Les matières explosives ne présentent pas seulement de grandes différences sous le double rapport de la force déployée et de la rapidité de la déflagration, elles se distinguent encore par le mode d’amorce, c’est-à-dire par les moyens qu’il faut mettre en œuvre pour les faire partir. Les unes se décomposent facilement sous l’action de la chaleur, — une température de 270 degrés suffit pour la poudre de guerre, de 320 degrés pour la poudre de chasse extra-fine, — les autres s’enflamment par le choc, d’autres enfin exigent l’intervention de l’étincelle électrique. Dans beaucoup de cas, il est vrai, on ne discerne pas nettement si c’est la chaleur ou le choc de l’explosion de l’amorce qui fait partir la cartouche. M. Abel a constaté que la quantité de fulminate de mercure exigée pour faire détoner le coton-poudre comprimé est plus forte que celle qui suffit pour la nitroglycérine, et qu’en substituant au fulminate une amorce de nitroglycérine ou d’iodure d’azote on ne réussit pas à enflammer le fulmi-coton. Quant à la dynamite, qui s’amorce avec des capsules de fulminate, on ne peut la faire détoner ni par la chaleur, ni par le choc, ni par l’étincelle électrique, lorsqu’elle est enfermée dans des cartouches peu serrées. Le froid paralyse la dynamite; à 10 degrés au-dessous de zéro, il est très difficile d’obtenir la détonation. Il y a là l’indice d’actions moléculaires de tonalités diverses, si on peut dire, et qu’on n’excite que par des vibrations sympathiques : il faut que la détonation de l’amorce soit à l’unisson de la matière explosive. MM. Champion et Pellet ont abordé cette question par des expériences directes qui ont donné des résultats assez curieux, quoique encore incomplets. Ayant placé un peu d’iodure d’azote humide sur une contre-basse, ils ont obtenu l’explosion en promenant l’archet sur les cordes hautes, tandis que les sons graves restaient sans influence.

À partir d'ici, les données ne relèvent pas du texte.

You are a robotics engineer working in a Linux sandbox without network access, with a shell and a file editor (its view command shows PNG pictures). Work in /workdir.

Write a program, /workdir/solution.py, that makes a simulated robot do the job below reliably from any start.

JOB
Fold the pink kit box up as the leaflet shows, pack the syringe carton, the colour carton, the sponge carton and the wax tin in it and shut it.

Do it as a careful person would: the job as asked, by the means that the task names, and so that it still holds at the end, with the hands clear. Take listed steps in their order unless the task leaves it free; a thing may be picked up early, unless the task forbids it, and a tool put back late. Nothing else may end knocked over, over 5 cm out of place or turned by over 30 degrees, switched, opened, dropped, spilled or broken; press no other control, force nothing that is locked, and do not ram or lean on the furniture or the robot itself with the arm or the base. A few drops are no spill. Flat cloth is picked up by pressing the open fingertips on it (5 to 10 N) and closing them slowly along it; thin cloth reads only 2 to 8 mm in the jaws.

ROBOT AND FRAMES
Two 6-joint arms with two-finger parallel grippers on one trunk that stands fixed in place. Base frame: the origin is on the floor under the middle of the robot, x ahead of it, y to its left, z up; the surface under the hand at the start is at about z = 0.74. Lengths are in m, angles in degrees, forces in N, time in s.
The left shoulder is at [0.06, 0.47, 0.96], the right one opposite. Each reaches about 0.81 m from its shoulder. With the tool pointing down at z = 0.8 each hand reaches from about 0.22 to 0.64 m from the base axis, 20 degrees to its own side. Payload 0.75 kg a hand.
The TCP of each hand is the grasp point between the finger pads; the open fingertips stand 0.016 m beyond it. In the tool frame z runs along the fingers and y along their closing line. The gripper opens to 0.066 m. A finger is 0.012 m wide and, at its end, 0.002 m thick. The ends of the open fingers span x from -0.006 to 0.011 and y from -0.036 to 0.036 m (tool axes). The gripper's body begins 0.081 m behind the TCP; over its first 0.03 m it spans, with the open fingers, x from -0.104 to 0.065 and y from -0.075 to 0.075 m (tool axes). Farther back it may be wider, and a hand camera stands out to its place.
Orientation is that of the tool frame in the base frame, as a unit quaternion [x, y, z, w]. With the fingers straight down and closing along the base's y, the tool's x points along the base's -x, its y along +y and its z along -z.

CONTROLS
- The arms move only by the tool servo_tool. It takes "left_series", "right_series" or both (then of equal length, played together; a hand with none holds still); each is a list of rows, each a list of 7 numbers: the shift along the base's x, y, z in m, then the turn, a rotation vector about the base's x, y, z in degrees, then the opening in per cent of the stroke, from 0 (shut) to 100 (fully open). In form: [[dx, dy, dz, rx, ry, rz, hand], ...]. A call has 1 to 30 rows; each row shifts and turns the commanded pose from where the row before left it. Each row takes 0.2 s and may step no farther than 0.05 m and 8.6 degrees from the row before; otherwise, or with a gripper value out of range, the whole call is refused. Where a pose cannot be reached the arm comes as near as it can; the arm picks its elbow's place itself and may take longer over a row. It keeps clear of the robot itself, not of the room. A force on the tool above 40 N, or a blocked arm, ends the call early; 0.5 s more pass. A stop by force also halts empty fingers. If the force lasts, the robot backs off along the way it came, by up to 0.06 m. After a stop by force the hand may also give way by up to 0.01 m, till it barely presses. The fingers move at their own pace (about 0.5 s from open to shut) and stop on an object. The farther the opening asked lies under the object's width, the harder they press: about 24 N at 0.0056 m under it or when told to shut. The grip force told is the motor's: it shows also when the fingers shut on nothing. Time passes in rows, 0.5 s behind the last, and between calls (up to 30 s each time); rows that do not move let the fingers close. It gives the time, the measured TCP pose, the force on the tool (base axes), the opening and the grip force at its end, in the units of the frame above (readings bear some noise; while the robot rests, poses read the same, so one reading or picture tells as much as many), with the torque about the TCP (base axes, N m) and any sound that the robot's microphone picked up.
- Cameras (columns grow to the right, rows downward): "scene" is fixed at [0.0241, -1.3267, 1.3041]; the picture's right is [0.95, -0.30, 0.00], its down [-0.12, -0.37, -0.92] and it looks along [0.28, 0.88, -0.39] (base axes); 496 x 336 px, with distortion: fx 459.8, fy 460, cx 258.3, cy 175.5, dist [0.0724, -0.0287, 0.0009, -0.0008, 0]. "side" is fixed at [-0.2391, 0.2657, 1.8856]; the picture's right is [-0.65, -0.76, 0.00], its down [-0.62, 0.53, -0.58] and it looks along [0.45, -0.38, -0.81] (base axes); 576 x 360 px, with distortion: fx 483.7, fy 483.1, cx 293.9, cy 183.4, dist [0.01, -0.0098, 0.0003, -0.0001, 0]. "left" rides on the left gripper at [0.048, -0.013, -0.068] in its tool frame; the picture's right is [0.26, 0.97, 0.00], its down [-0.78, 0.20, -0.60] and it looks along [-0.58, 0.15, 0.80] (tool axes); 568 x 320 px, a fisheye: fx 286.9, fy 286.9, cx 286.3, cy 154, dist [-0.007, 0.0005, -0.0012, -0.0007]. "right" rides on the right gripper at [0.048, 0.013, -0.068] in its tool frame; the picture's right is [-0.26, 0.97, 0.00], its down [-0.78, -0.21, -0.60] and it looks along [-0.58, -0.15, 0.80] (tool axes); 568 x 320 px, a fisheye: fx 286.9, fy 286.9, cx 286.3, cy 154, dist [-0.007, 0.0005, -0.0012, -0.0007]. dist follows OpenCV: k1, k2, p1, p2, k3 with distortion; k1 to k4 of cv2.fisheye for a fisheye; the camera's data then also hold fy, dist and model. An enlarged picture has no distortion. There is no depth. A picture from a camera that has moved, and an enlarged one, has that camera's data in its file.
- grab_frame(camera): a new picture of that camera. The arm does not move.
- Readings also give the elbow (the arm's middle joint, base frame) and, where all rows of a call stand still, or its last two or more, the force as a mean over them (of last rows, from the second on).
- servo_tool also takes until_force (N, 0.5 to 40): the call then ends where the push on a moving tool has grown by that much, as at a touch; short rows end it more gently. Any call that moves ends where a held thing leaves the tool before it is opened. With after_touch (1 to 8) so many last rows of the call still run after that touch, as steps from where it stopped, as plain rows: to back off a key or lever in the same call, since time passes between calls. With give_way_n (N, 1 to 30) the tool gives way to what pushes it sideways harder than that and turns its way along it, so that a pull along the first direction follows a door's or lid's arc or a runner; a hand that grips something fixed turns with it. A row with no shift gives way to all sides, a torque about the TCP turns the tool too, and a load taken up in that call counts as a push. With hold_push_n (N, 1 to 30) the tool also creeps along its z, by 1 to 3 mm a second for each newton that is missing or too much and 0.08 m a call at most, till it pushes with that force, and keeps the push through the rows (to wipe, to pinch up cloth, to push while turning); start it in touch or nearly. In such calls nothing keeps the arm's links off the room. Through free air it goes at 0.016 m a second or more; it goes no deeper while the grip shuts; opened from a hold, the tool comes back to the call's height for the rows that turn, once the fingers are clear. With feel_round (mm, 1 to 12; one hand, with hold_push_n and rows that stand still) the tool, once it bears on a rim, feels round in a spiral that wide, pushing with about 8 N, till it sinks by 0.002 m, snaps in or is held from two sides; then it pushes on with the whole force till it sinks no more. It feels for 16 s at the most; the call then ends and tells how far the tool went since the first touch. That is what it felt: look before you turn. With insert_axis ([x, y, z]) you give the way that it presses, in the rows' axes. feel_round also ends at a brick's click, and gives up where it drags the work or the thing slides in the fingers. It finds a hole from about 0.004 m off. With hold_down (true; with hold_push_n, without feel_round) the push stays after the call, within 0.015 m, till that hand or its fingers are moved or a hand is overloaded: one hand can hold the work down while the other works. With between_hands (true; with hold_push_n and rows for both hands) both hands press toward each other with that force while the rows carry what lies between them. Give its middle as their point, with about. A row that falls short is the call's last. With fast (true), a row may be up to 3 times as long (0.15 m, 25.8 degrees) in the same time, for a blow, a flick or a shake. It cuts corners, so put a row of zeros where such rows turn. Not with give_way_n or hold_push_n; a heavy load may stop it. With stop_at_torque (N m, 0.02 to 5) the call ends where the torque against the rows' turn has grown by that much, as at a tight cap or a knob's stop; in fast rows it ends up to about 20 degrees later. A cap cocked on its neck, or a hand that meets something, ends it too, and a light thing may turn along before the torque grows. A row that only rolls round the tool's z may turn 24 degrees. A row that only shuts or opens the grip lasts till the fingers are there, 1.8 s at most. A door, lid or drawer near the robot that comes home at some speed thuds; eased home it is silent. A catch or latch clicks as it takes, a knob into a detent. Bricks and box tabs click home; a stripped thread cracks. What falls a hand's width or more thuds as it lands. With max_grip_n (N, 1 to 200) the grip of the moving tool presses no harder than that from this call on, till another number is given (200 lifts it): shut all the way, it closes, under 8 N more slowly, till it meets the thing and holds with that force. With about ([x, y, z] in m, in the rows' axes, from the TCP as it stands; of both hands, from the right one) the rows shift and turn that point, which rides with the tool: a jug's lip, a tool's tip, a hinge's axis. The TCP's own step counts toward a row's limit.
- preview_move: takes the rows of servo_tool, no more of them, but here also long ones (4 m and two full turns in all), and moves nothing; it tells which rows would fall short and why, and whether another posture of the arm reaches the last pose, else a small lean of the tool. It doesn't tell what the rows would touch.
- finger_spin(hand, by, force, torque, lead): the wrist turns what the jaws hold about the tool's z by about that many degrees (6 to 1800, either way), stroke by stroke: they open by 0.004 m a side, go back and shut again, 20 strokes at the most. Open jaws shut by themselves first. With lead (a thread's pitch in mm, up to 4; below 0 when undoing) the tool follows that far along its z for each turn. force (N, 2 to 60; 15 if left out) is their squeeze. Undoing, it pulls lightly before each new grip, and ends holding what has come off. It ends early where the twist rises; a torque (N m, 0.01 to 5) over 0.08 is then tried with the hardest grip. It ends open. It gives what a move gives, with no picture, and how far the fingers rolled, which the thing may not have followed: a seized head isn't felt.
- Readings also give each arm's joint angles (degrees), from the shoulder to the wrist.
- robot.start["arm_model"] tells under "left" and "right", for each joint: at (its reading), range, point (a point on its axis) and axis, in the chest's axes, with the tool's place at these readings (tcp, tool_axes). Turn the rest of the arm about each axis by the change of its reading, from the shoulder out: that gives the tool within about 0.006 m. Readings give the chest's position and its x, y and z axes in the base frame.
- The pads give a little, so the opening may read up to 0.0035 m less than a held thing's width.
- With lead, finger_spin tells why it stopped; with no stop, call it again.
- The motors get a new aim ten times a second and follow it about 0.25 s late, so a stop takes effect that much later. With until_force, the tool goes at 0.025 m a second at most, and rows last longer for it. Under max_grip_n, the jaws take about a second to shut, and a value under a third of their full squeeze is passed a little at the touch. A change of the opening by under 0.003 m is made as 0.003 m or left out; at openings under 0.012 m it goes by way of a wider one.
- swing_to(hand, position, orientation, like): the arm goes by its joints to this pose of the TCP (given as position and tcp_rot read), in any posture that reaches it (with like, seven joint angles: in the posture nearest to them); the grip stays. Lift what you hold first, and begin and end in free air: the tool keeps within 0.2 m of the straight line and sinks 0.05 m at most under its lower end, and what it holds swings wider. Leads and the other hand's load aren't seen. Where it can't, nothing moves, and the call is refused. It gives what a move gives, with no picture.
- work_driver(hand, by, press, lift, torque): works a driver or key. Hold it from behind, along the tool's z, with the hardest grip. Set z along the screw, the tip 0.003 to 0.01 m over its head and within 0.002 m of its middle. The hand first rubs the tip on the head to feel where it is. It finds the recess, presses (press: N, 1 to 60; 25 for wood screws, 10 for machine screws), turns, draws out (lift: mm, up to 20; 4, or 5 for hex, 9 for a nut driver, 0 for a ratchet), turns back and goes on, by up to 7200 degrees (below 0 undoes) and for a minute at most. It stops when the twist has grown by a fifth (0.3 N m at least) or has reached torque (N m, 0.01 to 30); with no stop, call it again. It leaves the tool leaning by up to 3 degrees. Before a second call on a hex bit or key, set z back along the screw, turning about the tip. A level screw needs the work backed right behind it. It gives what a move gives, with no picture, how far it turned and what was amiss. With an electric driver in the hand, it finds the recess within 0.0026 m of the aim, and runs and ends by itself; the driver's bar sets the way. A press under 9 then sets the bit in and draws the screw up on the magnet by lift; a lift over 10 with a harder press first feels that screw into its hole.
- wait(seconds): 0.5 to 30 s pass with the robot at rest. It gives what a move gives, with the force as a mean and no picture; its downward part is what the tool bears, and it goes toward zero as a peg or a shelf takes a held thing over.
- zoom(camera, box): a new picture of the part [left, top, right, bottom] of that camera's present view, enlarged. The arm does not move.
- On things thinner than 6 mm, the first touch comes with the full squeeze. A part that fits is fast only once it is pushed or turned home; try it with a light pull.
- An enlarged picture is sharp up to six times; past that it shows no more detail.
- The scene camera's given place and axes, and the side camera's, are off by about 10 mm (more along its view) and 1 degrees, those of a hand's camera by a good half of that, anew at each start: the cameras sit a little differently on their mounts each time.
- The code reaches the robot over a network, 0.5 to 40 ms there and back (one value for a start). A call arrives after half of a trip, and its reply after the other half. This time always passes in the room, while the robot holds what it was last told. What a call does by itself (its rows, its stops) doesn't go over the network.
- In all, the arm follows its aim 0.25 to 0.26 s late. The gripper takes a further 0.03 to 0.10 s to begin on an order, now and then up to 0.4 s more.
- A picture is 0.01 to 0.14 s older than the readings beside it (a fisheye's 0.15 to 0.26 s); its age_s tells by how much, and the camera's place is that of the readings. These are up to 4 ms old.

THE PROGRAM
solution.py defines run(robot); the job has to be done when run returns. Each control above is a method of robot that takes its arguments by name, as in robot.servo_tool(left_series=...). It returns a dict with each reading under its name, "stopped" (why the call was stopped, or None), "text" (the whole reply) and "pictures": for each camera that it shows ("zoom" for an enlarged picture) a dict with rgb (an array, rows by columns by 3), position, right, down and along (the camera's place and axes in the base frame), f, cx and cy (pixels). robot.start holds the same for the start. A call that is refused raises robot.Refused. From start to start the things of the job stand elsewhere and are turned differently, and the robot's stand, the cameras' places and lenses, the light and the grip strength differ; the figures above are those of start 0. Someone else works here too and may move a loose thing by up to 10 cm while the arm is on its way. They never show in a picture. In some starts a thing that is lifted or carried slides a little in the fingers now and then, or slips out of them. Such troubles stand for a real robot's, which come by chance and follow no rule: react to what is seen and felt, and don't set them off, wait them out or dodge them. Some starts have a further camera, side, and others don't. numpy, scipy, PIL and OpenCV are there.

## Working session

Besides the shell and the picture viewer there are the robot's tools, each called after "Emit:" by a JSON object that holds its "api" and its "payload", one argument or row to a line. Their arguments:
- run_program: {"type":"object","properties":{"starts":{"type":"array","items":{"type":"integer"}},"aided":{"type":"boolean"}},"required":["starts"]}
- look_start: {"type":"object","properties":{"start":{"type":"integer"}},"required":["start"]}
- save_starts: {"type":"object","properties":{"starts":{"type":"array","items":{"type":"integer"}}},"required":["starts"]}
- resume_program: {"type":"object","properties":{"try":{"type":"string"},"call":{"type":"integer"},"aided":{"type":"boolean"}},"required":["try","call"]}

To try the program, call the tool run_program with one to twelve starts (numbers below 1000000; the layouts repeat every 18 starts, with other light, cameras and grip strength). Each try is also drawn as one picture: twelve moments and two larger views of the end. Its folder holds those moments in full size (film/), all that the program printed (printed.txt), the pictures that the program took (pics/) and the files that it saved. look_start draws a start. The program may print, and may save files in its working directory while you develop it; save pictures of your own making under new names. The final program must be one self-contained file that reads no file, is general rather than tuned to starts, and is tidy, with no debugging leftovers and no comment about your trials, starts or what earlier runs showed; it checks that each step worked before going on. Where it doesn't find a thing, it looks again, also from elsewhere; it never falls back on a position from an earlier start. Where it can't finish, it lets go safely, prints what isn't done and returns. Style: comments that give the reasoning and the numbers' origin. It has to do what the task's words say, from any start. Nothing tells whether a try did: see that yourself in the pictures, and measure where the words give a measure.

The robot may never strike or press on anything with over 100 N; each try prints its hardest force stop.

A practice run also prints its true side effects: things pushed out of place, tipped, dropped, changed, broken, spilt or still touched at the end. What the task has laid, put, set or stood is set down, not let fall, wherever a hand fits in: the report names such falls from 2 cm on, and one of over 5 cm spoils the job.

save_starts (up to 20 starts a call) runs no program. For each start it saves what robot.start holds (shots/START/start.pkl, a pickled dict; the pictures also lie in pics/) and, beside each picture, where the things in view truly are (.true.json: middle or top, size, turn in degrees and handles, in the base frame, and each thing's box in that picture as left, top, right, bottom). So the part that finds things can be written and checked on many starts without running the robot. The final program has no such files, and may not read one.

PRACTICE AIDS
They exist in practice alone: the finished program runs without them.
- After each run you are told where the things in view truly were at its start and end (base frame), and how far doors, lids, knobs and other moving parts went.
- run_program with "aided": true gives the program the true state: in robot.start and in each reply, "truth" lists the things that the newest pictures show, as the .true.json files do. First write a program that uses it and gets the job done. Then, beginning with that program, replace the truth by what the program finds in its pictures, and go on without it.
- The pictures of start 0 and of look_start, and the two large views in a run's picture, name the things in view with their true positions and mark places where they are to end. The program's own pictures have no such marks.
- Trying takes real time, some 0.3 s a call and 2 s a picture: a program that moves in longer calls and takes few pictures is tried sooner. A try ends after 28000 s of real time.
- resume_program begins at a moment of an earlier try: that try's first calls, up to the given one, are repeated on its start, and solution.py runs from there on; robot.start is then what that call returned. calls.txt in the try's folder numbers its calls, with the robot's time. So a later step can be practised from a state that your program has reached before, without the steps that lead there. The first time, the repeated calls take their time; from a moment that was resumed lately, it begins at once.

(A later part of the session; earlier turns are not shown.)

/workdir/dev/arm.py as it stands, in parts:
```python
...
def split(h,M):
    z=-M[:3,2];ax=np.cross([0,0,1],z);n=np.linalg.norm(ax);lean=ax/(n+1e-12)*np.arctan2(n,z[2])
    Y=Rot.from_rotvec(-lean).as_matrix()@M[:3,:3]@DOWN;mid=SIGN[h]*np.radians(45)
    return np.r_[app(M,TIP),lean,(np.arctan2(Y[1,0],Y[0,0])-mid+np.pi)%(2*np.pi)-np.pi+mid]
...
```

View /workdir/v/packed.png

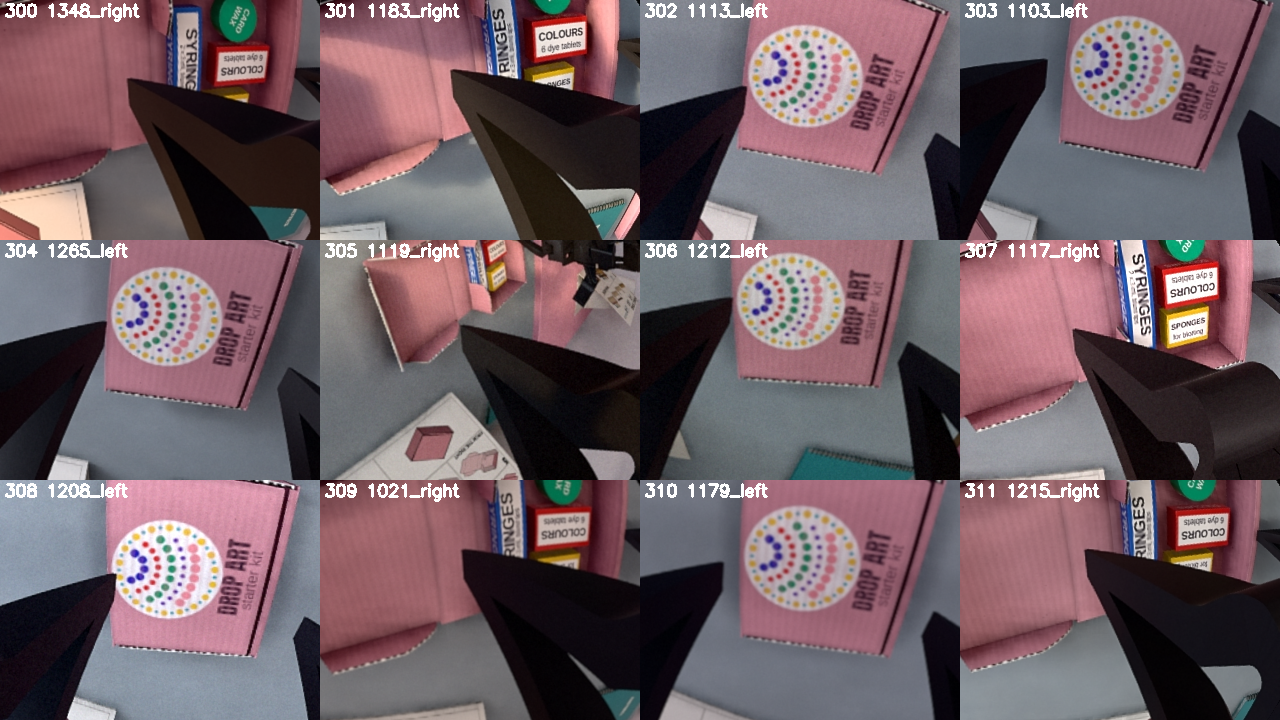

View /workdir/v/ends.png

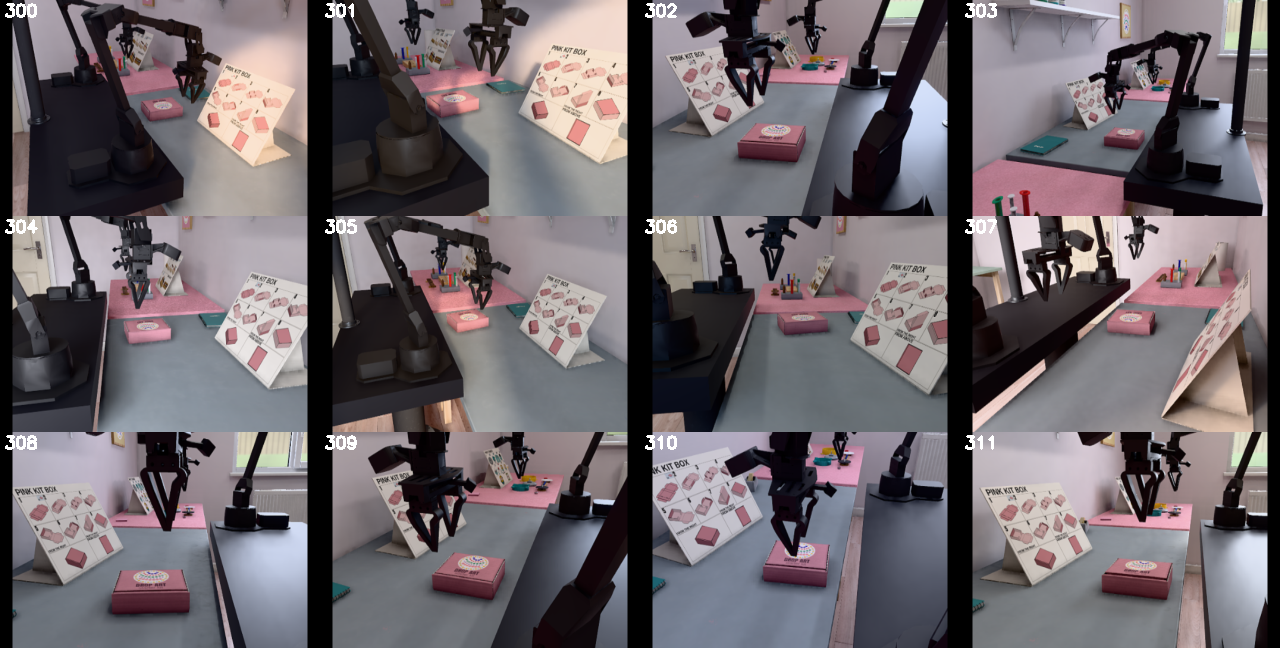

On a disposé ensuite une série de flammes

  1. La « poudre brune » de la fabrique de M. Schultze, de Potsdam, qui a été essayée à Vincennes en 1865, et qui n’est, paraît-il, qu’une imitation du fulmi-coton, — de la sciure de bois traitée par l’acide nitrique, — a l’avantage de donner peu de fumée et d’offrir peu de danger, car le mélange définitif des ingrédiens ne s’opère qu’au moment de l’emploi ; cependant elle est loin d’avoir l’importance que l’inventeur lui attribuait.